AJA HELO Plus is a compact H.264 streaming and recording appliance. Here is how to use it as a reliable source into StreamableRun instead of letting one encoder own the whole show.

Written by Brenton Nguyen

14 min readajaencoderrtmpsrtcloud-obs

Where HELO Plus fits

AJA HELO Plus fits streamers and small production teams that want a dedicated hardware encoder for an SDI or HDMI source, plus local or network recording, without running the whole broadcast from a laptop. AJA describes it as a compact H.264 streaming and recording appliance with SDI and HDMI I/O, up to 1080p60 streaming to a CDN, simultaneous recording, two separate streaming destinations, front-panel controls, a web UI, and recording to SD card, USB storage, or network storage. AJA's 2026 product news also lists HELO Plus v2.1.5 with RTMP audio, lip sync, and multicast improvements, so this is still an actively maintained workflow to test rather than an old box to trust blindly.

That is useful for a real event, but the best StreamableRun setup is not HELO Plus straight to every public platform. Use HELO Plus to make a clean contribution feed, send that feed into a named StreamableRun ingest, then let Cloud Hosted OBS run the public show. Cloud OBS can hold overlays, fallback scenes, backup ingests, clips, destination keys, monitoring, and producer handoff while HELO Plus focuses on encoding and recording.

This split matters during recovery. If the HDMI camera gets unplugged, if the venue network changes, or if the HELO Plus profile needs a restart, the public stream should not have to end. StreamableRun gives the producer somewhere to cut while the hardware source is fixed.

Best use cases

HELO Plus is not the obvious choice for a solo streamer walking around with a phone. It is stronger when there is a fixed camera, venue camera, switcher, SDI feed, HDMI camera, stage program feed, classroom, sports table, podcast set, esports desk, or paid event where local recording matters. It is a source appliance for a planned setup.

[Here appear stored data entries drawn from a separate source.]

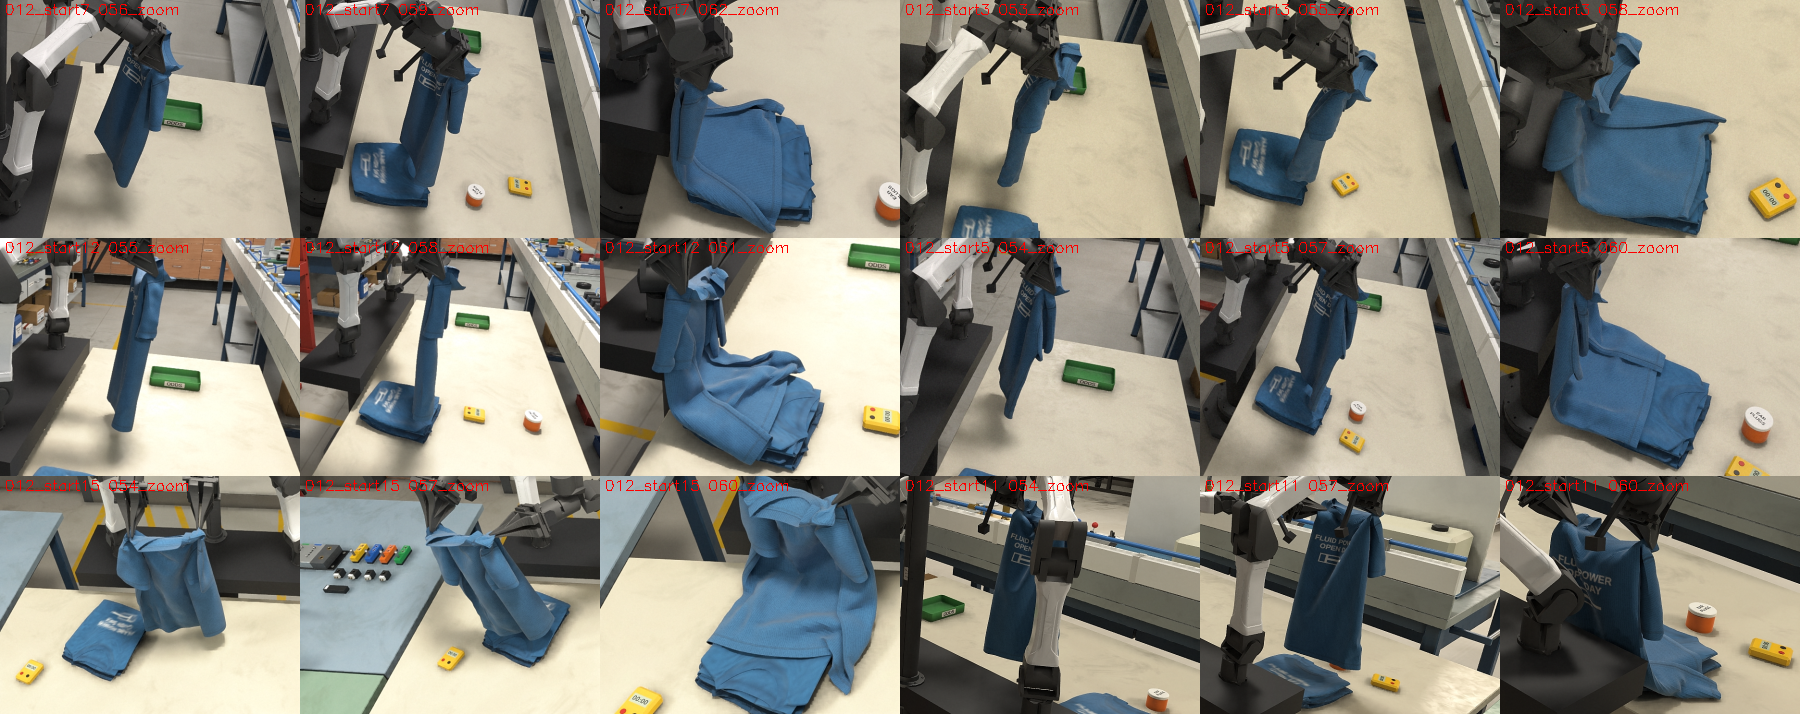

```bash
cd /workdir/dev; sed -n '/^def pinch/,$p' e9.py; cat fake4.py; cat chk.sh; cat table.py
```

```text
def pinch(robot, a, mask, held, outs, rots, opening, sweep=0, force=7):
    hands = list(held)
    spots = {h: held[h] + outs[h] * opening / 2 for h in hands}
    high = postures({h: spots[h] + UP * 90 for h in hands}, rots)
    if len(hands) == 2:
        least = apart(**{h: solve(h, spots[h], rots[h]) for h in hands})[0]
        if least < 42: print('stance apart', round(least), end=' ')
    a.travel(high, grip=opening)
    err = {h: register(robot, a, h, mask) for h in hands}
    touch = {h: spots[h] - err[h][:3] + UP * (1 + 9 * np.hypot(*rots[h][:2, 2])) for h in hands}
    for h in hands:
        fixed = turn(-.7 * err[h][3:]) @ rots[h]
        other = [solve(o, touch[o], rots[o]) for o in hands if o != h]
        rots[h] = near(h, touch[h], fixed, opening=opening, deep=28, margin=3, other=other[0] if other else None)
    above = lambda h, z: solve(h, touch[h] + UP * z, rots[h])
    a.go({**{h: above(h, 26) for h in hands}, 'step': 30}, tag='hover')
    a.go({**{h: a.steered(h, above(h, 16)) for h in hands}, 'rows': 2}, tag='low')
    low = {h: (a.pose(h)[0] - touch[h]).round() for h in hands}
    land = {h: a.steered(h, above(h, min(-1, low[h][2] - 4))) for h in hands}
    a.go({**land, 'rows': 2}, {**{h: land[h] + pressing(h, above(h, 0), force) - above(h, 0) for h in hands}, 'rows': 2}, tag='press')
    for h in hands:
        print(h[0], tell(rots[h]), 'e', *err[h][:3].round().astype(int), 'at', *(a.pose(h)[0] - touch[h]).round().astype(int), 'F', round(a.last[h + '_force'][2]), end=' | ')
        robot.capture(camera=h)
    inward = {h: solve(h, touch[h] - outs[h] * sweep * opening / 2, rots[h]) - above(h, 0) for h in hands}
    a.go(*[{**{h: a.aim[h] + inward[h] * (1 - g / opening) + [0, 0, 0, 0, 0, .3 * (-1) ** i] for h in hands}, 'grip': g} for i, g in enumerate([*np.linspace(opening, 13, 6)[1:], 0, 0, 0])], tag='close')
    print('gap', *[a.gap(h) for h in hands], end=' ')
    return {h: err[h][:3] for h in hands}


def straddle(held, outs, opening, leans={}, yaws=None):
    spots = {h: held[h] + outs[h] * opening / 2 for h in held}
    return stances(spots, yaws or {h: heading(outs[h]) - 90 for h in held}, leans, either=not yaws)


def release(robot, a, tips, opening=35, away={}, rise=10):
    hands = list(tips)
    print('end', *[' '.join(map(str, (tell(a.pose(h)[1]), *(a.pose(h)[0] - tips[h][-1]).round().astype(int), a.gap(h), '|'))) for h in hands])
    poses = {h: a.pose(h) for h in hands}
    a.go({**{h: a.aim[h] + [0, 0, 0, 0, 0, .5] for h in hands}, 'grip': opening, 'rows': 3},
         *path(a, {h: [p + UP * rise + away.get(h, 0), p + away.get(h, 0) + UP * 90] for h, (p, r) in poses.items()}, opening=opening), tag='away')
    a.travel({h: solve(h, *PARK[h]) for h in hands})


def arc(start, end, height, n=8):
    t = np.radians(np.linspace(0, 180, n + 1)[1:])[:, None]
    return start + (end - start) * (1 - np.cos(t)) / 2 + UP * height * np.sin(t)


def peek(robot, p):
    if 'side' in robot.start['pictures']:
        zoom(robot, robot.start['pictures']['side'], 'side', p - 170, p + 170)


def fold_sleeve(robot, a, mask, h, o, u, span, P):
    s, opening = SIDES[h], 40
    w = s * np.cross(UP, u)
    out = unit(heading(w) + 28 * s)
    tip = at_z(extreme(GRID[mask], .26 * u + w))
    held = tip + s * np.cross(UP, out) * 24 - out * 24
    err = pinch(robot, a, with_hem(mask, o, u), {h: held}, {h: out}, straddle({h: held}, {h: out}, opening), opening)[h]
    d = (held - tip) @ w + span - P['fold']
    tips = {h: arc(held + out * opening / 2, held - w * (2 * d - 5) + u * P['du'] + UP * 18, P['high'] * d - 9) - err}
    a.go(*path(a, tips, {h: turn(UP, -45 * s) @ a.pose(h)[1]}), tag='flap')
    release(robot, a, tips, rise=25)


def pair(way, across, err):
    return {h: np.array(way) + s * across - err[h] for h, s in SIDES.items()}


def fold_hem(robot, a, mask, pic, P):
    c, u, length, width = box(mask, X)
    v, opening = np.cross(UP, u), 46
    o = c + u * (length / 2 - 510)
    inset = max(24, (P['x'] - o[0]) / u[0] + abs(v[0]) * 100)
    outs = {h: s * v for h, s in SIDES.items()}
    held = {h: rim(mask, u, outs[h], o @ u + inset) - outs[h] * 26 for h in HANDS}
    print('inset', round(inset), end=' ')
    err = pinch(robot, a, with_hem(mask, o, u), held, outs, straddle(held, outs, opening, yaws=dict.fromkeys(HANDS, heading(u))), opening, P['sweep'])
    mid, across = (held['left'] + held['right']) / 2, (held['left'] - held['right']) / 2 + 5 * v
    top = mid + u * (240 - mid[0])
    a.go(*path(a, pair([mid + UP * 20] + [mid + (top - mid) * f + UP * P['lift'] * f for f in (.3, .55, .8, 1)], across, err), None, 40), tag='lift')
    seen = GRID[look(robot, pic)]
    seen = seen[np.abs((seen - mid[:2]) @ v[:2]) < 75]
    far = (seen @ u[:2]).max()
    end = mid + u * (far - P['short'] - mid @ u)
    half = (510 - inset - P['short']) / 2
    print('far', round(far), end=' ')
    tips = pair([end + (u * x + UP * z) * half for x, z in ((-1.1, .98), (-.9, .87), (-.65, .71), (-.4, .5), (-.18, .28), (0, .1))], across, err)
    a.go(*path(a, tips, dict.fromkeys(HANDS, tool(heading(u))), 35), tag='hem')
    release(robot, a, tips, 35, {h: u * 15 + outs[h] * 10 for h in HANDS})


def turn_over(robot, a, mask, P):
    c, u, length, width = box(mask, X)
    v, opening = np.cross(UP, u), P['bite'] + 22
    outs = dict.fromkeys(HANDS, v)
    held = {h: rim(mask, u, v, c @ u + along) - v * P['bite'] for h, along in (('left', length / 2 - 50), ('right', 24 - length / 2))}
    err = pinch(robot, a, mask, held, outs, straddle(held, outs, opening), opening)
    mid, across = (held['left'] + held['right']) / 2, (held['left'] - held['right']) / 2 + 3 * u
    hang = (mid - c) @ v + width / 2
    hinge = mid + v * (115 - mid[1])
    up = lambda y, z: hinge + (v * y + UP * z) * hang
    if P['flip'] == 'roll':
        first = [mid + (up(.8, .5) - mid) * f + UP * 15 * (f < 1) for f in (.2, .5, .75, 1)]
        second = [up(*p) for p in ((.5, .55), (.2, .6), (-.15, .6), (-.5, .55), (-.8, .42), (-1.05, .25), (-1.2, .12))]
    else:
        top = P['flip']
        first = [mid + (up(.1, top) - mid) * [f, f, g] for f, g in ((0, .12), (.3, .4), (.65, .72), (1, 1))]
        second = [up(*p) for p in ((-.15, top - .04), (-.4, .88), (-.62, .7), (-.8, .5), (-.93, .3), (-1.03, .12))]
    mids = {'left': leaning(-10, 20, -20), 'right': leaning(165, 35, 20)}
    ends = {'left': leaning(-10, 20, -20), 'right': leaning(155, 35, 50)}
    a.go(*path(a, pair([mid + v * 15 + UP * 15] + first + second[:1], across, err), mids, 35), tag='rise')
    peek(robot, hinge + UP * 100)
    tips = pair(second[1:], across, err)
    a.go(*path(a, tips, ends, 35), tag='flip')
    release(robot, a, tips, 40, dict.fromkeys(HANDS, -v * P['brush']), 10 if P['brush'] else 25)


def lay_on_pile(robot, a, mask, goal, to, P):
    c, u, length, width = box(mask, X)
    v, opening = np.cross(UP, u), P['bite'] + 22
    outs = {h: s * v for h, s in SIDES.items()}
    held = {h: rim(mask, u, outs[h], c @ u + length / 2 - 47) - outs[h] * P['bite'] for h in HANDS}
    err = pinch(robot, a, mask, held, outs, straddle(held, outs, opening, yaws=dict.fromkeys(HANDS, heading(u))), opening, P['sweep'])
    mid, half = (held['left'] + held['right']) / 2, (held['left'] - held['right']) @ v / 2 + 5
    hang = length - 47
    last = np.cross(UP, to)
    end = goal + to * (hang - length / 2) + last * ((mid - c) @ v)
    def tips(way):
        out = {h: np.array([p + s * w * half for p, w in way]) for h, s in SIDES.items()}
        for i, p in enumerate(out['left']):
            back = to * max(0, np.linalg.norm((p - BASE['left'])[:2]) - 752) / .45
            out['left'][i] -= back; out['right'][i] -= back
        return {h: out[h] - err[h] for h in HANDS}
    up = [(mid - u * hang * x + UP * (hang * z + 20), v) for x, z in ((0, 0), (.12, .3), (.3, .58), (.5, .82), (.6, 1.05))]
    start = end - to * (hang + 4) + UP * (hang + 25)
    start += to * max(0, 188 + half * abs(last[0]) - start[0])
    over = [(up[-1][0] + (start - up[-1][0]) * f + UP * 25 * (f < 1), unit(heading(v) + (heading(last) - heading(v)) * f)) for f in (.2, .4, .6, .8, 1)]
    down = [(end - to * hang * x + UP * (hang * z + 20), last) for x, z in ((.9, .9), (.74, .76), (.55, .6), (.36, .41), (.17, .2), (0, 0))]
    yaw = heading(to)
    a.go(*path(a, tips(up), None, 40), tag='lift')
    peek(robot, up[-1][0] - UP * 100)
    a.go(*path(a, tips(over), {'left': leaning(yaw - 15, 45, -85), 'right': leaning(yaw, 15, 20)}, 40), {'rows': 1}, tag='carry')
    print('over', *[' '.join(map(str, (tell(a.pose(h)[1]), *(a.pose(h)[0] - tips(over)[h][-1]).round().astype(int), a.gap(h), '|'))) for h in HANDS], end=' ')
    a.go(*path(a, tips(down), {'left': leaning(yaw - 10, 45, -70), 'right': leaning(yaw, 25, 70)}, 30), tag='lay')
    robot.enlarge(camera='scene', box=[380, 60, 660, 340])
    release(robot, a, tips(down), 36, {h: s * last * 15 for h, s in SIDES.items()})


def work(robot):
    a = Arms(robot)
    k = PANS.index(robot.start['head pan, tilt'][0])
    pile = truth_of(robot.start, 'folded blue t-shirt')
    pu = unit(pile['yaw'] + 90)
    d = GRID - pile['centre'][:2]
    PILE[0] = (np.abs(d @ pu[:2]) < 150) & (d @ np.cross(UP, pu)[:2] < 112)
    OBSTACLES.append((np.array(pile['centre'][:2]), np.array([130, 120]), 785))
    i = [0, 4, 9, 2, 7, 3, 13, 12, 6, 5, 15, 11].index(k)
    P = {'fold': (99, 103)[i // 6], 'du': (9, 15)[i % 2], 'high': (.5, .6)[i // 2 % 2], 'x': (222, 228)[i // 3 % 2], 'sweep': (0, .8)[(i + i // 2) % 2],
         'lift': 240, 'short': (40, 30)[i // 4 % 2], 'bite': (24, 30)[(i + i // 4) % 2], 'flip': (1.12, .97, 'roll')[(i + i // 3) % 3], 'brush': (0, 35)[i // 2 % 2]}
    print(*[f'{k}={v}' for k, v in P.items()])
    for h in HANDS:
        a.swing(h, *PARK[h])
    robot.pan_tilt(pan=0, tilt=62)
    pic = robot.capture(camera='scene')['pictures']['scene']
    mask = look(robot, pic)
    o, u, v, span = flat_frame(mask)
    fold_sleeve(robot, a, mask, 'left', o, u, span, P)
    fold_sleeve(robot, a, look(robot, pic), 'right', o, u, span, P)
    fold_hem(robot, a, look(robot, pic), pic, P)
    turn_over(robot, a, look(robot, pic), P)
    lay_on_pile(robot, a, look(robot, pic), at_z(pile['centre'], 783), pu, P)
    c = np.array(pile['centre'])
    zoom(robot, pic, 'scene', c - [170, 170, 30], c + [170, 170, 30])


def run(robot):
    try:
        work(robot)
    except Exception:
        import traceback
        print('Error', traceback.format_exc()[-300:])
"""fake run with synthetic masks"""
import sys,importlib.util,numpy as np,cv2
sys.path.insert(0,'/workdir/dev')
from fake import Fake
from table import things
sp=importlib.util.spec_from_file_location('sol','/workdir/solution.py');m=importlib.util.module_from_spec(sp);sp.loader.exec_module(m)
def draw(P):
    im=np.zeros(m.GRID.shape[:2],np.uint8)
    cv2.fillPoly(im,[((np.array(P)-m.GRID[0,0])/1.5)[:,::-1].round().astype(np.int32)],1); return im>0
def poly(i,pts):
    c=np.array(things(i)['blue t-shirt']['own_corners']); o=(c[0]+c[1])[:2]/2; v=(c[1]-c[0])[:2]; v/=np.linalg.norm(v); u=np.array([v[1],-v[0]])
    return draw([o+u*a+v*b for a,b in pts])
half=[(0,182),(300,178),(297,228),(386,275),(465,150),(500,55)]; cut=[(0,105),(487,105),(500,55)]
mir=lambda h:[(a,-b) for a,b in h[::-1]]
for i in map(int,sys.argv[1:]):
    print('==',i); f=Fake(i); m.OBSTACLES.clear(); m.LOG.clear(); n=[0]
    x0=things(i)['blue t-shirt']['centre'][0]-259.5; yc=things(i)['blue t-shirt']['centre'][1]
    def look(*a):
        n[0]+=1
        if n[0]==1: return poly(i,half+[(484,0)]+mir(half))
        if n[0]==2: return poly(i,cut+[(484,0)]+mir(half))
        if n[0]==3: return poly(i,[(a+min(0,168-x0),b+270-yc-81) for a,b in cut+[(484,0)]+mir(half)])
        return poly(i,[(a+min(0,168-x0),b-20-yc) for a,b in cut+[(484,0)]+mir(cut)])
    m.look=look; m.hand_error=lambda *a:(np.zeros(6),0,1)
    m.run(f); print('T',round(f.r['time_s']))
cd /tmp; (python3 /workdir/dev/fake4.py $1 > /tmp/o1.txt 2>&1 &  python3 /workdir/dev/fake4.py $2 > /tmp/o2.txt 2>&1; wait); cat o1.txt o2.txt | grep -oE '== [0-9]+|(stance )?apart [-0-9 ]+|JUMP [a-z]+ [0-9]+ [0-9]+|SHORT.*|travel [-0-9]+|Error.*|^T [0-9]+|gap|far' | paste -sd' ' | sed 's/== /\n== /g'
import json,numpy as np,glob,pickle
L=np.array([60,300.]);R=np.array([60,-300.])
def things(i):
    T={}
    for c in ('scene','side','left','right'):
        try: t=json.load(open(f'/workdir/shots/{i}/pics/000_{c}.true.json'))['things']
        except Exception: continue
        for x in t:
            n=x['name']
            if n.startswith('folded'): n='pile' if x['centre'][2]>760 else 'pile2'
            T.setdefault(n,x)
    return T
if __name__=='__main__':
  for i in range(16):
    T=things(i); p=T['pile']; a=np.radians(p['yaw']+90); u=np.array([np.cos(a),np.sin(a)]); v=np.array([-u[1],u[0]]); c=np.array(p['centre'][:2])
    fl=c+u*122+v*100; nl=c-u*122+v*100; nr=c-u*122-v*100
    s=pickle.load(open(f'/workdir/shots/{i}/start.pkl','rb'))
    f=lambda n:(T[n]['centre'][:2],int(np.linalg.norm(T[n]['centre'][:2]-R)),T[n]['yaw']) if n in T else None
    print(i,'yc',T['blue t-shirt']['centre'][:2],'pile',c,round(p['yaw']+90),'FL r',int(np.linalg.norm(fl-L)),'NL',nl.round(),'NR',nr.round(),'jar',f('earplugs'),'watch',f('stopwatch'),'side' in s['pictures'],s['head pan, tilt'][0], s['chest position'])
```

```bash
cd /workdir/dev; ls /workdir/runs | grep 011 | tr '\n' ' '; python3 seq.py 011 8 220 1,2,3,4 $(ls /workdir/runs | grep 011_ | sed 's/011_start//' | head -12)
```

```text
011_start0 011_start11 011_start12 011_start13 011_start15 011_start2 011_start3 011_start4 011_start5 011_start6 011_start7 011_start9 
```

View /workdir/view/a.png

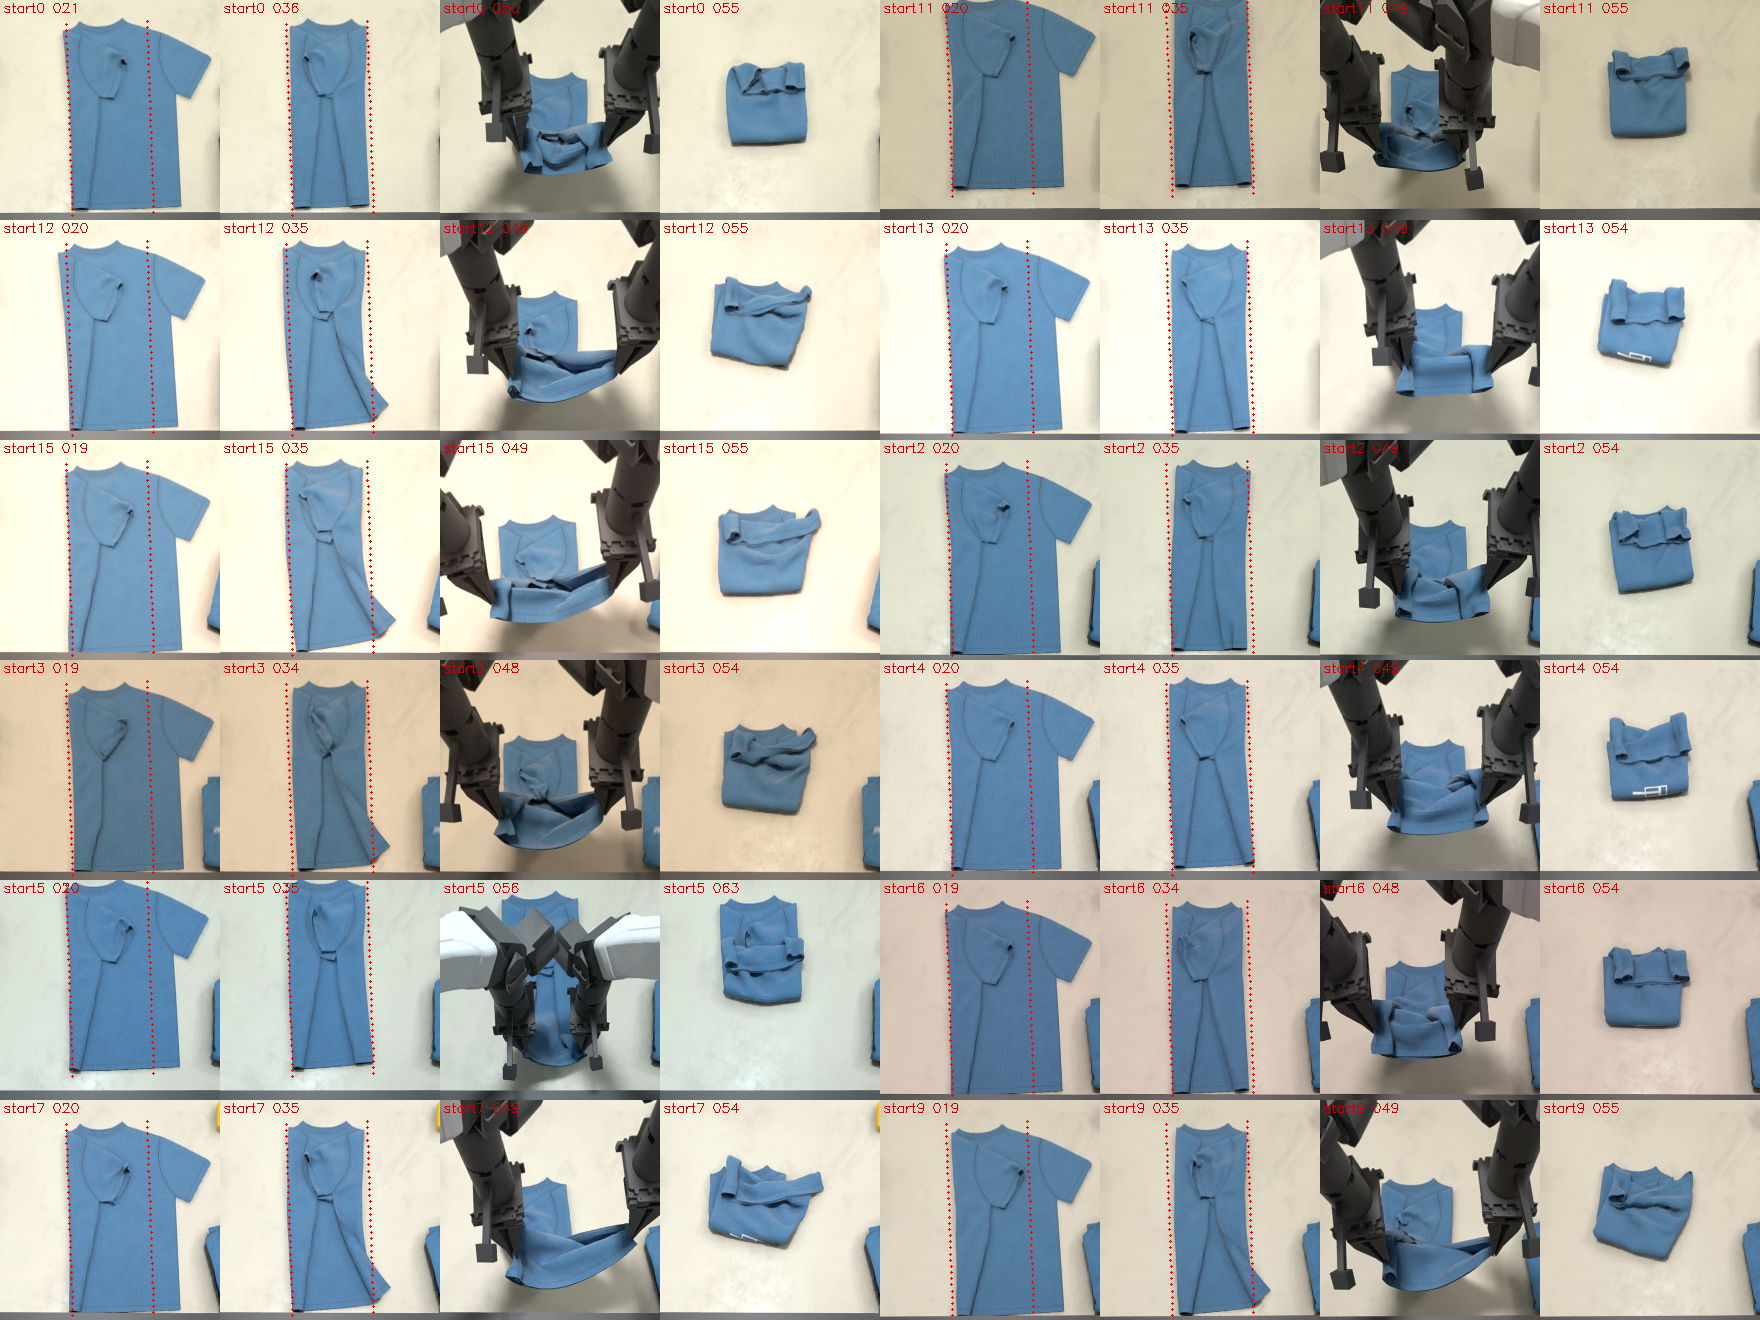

YouTube lists HELO Plus among hardware encoders and describes it as a standalone H.264 encoder for reliable live streaming while simultaneously recording to SD cards, USB storage, or network locations. That gives it a clean role in creator production: encode the venue feed and keep a local record. StreamableRun should still manage the show that viewers see.

  • Good fit: fixed cameras, switcher program output, stage streams, sports tables, classrooms, podcasts, and small venue events.
  • Weaker fit: fully mobile IRL streams, backpack streams, or streams where SRTLA bonding from a phone app is the main need.
  • Strong reason to use it: local or network recording needs to happen near the source.
  • Strong reason to route through StreamableRun: remote producer control, fallback, destinations, and overlays need to stay flexible.
  • Best source label: name by job, such as HELO Stage Program, HELO Desk Cam, or HELO Venue Feed.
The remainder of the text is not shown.